Ministers are set to announce a "very, very targeted" scrappage scheme at the national level, whilst supporting Clean Air Zones (CAZs) that charge vehicles in local areas as a last resort, in a finalised air quality plan, it is reported.
An air quality plan to be backed by new funding of £500m for a scrappage scheme and £250m for councils to set up CAZs has been subject to some changes following departmental wrangling, The Times said. A Government spokesman says today that new funding for councils will be provided to "accelerate development of local plans to clean up dirty air around our roads". The Government is to encourage councils to implement other measures before CAZ charges, including retrofitting buses and changing road layouts. On national policy, ministers have said to date they will "continue to explore appropriate tax treatment for diesel vehicles," but any changes will only be announced in the autumn Budget following "engagement with stakeholders".

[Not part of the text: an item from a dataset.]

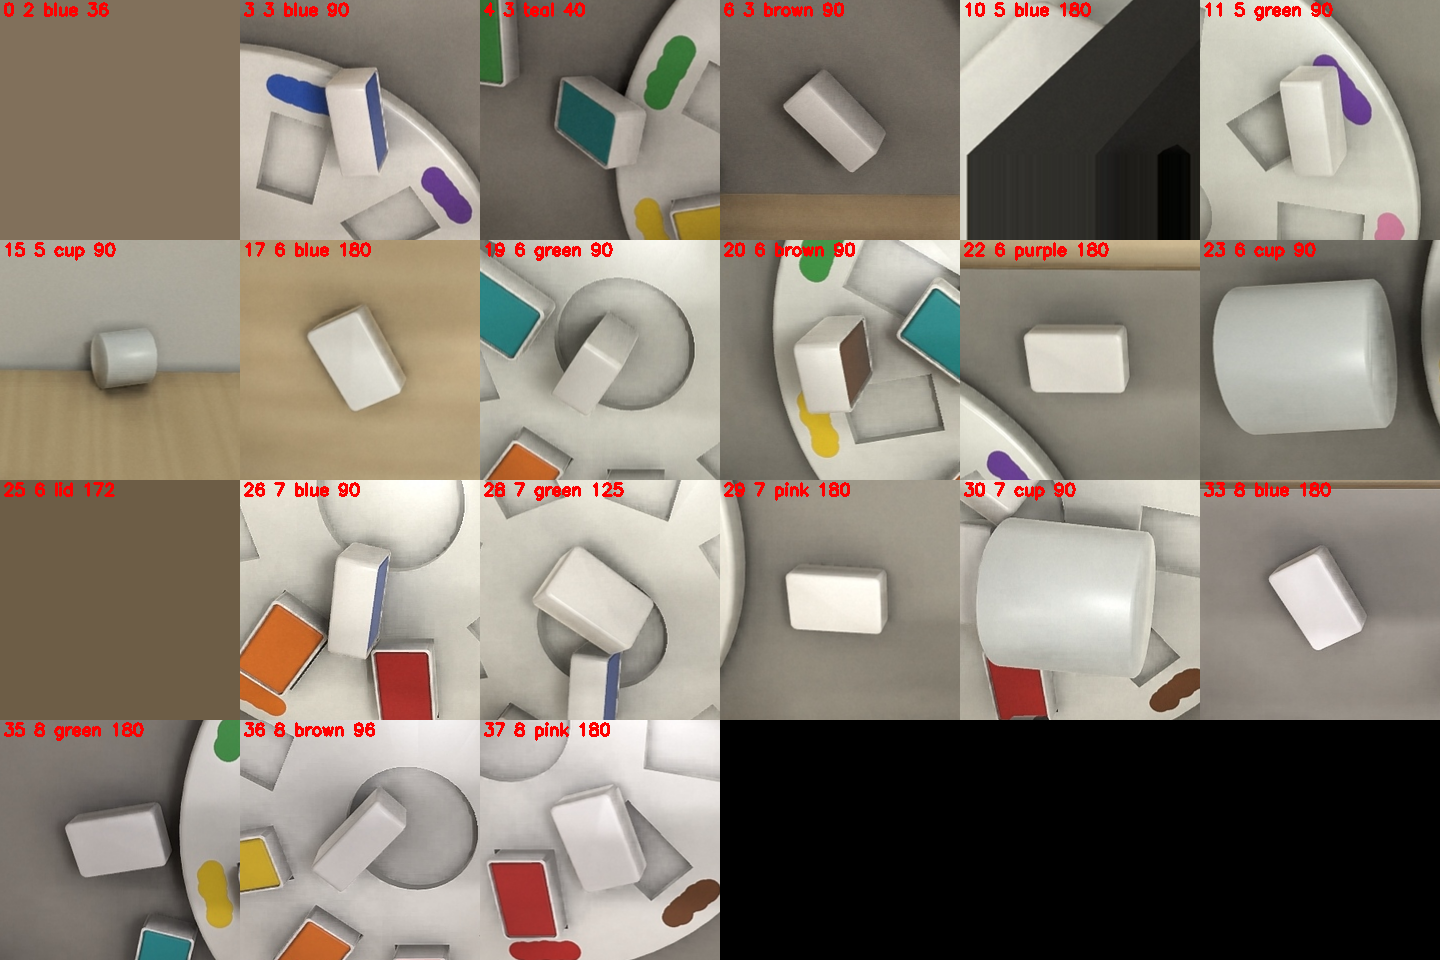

A ban on the sale of both diesel and petrol vehicles by 2040 set to be announced by the environment secretary Michael Gove was given a cool reception, with commentators pointing out that the coalition Government had already planned for the majority of the vehicle fleet to be ultra-low emission by 2050, requiring most new cars and vans to be close to zero-emission by 2040. The continued support for airport expansion, and the scrapping of rail electrification plans, were also described as contradictory moves by some, while others asked questions about whether plans for charging infrastructure and energy generation were sufficient, and how the receipts in fuel duty - standing at £27.9bn in 2016/17 - were going to be replaced.
Gove said last week that environmental policy such as the EU testing regime for emissions standards had been captured by producer interests who put their selfish agenda ahead of the common good... outside the EU we can do much better".